I imagine Tiger, with his scientific mind, will talk about the chemical makeup of peat, and its influence on whisky (probably with a couple of references to ladies and nights out, knowing him). I wouldn’t claim to have a scientific mind (my science teachers at school would question whether I had a mind at all), so I sidestepped any opportunity to write a scientific article. Graeme will probably talk about drinking smoky whisky in some fancy bar in London with all sorts of glitterati (I’m imagining him sitting having a dram with an entourage including Paris Hilton, Jeff Stelling, Davina McCall and Billy from The Whisky Exchange). Jason will probably start talking about unicorns, Nick Cage and peat as a link between the two.

As the emotional one, the romantic if you will, I had a good think about my relationship with peat during the beginning of my whisky obsession years. I had never really drunk Scotch in my first drinking years (from 18 to 22); I was a beer and bourbon drinker. It was really my love of bourbon that prepared my palate for Scotch. By that I mean I didn’t find it harsh or strong in the beginning, I was used to neat strong liquor.

(Before booze knowledge: look how happy I am. Ignorance was bliss) 

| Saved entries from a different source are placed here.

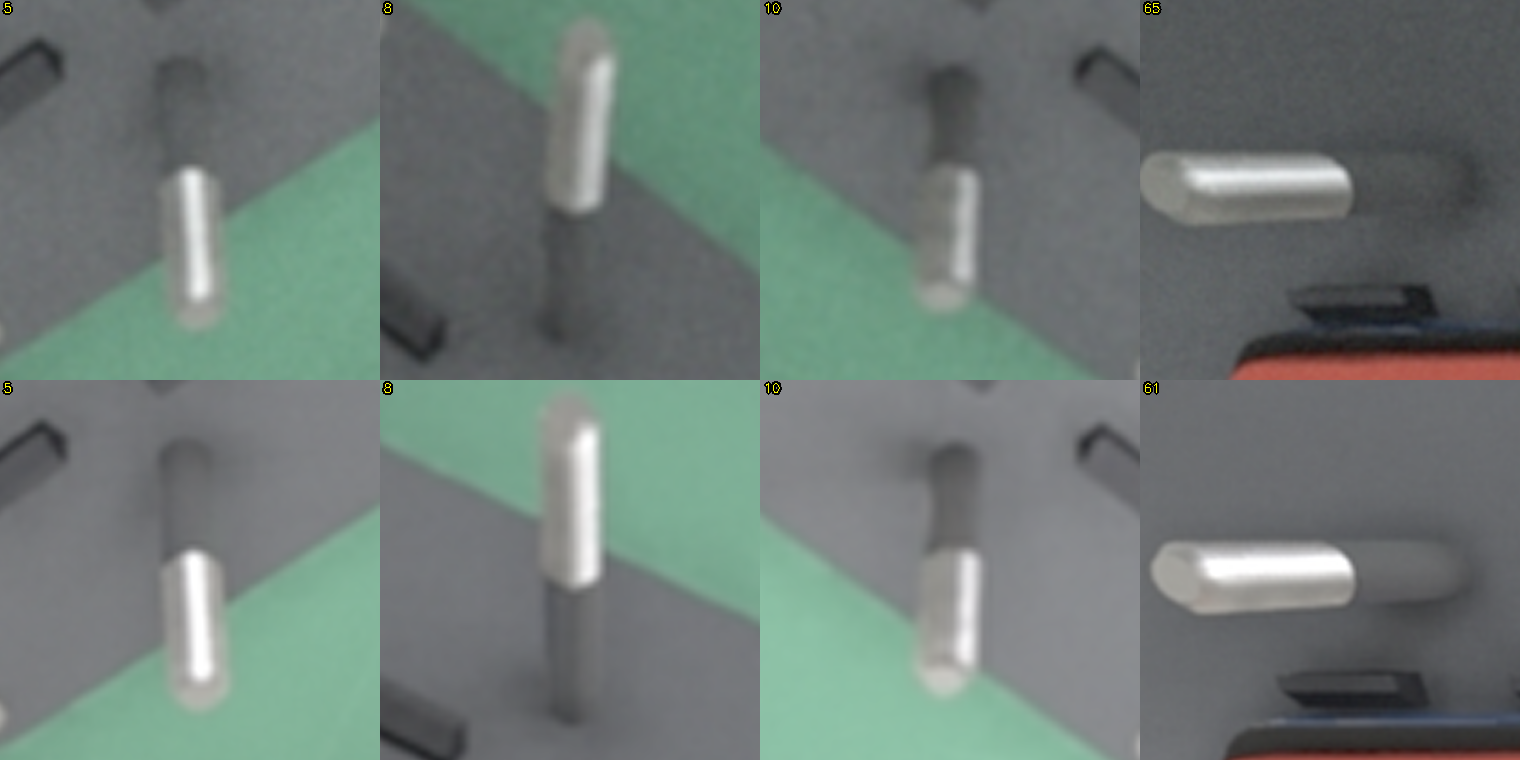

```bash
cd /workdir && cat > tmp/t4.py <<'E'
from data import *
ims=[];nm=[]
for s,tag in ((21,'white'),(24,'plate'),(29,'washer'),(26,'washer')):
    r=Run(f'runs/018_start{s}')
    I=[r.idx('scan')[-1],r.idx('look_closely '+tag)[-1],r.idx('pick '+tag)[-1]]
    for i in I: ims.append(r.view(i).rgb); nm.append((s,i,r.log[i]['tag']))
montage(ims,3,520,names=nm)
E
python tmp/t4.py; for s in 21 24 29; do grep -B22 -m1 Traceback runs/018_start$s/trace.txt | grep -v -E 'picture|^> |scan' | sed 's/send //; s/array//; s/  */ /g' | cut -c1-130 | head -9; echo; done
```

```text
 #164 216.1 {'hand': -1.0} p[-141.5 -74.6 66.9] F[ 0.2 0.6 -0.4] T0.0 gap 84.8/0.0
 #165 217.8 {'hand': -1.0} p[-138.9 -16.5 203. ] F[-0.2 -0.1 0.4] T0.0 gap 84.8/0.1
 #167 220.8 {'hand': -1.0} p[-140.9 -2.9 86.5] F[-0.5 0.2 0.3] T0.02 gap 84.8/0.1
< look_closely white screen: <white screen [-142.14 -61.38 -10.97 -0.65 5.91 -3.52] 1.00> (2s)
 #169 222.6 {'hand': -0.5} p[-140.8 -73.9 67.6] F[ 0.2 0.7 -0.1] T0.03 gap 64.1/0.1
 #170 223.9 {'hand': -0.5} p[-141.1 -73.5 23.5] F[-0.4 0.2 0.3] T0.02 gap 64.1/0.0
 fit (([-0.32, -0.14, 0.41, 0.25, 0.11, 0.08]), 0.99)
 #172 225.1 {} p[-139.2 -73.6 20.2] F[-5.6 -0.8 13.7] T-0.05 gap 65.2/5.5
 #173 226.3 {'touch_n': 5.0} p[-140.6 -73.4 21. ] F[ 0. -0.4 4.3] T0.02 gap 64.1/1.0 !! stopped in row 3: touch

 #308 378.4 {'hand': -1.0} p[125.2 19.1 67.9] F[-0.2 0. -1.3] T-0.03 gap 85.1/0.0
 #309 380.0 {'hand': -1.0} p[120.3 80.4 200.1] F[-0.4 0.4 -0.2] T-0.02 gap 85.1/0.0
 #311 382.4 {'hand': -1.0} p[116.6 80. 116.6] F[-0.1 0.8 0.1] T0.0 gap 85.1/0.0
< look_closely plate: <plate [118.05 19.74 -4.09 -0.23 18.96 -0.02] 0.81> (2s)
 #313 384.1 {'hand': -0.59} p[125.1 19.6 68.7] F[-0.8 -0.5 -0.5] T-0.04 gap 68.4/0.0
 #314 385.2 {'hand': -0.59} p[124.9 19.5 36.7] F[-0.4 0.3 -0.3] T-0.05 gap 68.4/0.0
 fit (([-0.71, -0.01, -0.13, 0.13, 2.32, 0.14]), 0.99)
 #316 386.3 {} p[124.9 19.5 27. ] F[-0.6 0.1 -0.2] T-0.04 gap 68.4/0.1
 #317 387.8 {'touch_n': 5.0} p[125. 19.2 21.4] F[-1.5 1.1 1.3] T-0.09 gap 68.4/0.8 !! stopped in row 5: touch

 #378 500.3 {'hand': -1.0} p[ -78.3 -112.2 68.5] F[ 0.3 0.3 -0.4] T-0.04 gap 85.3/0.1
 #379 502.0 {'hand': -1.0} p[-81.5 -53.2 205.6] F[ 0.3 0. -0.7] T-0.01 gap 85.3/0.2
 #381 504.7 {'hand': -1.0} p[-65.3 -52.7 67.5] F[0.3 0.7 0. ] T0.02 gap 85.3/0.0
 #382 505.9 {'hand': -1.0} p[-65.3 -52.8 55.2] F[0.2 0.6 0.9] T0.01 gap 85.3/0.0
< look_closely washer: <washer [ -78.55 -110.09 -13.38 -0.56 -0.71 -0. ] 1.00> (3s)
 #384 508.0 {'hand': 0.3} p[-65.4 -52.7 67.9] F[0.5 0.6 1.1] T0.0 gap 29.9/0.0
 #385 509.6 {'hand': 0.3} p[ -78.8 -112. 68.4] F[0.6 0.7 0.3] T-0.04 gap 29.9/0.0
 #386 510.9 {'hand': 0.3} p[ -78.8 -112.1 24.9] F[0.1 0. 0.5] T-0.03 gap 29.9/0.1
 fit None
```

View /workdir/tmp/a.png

When I went travelling, at the ripe old age of 22, I started getting into my national drink in a big way. I was in New Zealand, and my Uncle Pete (coincidence) opened up a bottle of Caol Ila 12 to help me get over my jetlag, and over the week, me, him and my cousin Nick finished the bottle. Such a delicate, easy drinking, smoky dram; it was the perfect introduction to peat and single malt whisky. Throughout my travels, I got asked lots about whisky/Scotland by the people I met in New Zealand, Hong Kong and Thailand, and I really didn’t know much about either. So when I got back here, I got a job at the Scotch Whisky Experience (to try and repair this lack of knowledge), and the rest is history.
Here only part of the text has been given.